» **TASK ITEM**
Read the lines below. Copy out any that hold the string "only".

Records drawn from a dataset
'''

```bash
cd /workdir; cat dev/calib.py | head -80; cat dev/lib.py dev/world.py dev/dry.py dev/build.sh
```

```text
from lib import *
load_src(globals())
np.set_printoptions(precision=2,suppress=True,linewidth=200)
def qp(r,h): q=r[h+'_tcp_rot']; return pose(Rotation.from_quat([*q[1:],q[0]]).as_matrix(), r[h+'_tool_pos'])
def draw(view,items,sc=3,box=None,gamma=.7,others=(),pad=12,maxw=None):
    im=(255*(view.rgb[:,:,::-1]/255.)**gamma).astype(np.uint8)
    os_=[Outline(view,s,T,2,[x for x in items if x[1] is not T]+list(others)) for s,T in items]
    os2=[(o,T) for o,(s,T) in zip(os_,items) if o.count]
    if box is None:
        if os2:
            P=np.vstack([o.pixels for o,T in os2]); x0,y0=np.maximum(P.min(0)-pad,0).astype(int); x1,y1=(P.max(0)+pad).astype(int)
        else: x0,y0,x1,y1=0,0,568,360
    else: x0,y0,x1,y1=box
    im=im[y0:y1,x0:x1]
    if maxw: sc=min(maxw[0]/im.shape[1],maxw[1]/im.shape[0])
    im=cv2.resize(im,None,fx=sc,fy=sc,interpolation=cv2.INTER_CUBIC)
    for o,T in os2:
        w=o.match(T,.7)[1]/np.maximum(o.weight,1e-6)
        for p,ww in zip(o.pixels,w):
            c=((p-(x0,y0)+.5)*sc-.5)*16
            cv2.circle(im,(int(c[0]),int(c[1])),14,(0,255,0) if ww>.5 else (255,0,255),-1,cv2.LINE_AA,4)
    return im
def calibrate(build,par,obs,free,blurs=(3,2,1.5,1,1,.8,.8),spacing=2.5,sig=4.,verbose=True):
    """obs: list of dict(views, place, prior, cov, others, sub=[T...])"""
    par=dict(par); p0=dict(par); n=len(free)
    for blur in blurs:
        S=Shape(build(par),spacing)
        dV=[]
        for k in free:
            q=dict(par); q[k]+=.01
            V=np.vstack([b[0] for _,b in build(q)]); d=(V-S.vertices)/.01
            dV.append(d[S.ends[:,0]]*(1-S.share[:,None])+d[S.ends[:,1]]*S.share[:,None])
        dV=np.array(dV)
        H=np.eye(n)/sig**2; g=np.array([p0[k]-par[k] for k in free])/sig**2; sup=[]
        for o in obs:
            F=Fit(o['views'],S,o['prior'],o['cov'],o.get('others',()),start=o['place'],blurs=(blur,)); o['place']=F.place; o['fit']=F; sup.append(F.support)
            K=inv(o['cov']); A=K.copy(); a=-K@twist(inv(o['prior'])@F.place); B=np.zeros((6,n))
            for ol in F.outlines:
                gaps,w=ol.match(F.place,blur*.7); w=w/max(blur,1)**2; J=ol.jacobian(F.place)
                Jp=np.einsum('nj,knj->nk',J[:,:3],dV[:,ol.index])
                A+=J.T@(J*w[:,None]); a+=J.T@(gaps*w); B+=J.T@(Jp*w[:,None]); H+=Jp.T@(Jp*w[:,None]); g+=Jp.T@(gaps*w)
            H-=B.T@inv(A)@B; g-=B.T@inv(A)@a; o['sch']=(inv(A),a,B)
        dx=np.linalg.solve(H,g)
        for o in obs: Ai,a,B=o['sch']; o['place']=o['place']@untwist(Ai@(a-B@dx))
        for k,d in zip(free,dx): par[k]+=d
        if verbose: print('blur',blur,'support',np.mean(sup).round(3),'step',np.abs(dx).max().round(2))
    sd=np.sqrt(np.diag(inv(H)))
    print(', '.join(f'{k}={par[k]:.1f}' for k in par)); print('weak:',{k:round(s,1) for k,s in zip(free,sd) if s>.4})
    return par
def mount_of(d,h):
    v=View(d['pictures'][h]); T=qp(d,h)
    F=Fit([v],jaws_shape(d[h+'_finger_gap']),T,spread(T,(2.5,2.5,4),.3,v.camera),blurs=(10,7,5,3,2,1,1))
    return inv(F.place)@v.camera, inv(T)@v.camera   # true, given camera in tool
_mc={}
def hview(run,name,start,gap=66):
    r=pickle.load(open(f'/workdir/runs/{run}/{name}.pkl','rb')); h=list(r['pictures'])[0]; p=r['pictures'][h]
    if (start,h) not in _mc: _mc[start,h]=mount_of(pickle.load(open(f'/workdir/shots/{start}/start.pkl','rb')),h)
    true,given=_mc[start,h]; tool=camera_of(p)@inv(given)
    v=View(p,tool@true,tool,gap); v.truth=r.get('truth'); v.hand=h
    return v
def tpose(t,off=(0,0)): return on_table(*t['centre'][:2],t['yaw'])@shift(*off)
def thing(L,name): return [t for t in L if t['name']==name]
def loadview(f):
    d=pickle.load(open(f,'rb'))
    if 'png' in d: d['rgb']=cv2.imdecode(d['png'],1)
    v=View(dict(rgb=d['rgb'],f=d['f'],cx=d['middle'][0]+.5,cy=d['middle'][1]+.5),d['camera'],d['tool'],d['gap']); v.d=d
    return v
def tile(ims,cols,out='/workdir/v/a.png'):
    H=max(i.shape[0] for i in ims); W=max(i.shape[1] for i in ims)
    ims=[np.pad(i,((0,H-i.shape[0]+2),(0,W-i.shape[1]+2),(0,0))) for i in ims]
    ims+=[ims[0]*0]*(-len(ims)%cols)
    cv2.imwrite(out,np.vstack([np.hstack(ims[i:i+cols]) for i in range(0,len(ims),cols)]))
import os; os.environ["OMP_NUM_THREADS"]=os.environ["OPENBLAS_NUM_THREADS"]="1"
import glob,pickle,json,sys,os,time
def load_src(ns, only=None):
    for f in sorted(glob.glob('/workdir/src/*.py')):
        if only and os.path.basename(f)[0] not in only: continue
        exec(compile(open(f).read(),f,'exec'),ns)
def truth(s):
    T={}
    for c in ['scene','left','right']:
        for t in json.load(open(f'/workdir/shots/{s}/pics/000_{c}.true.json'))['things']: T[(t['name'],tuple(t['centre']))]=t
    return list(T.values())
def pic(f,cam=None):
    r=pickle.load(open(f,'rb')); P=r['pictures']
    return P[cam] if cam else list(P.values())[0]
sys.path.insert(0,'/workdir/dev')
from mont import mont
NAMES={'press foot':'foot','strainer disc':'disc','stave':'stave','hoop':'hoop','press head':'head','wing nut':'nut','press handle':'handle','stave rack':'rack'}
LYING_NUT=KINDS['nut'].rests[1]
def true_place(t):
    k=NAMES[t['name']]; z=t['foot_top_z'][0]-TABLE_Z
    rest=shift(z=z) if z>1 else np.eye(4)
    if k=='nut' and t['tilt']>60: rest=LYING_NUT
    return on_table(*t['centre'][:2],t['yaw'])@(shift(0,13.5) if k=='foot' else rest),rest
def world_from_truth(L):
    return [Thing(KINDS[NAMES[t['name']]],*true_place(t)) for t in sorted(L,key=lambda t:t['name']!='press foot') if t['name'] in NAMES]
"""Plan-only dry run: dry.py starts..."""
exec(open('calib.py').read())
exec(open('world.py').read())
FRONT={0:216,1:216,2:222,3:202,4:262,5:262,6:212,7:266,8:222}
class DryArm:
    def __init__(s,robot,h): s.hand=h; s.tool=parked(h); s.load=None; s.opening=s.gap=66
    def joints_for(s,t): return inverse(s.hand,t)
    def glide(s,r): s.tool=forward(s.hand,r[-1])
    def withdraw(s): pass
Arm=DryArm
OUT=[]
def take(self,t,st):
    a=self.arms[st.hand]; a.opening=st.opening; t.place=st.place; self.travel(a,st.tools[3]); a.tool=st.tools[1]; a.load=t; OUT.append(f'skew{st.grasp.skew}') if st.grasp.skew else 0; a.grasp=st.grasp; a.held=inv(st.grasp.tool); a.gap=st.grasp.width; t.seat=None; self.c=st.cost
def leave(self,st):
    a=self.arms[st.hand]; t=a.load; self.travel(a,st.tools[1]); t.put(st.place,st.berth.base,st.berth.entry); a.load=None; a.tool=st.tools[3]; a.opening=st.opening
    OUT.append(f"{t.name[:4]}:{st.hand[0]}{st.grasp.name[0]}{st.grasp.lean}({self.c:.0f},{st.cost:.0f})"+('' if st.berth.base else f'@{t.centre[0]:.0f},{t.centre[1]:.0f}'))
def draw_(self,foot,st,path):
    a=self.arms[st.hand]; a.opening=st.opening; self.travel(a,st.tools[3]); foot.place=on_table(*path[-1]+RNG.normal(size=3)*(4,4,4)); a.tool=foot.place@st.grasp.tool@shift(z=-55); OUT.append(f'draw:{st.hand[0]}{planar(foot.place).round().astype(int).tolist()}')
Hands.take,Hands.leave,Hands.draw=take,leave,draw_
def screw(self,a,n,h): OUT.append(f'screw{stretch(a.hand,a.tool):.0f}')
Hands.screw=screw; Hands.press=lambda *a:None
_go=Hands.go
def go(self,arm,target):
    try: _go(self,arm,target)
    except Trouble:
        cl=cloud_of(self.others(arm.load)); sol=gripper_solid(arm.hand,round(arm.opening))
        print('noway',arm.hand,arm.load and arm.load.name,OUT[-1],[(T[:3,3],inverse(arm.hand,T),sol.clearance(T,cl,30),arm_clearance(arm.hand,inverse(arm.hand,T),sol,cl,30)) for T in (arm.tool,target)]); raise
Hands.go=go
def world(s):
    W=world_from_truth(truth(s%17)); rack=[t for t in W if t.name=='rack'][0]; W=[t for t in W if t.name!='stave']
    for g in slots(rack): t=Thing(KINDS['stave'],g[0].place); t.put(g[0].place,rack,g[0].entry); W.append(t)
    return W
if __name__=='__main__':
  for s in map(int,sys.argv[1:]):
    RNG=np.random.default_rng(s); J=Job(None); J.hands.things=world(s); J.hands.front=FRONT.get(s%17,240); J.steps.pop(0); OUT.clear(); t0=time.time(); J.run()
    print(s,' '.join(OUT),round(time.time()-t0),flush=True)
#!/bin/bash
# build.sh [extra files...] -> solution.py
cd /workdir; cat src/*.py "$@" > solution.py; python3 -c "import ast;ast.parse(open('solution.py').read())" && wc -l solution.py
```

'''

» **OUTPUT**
def load_src(ns, only=None):
        if only and os.path.basename(f)[0] not in only: continue
"""Plan-only dry run: dry.py starts..."""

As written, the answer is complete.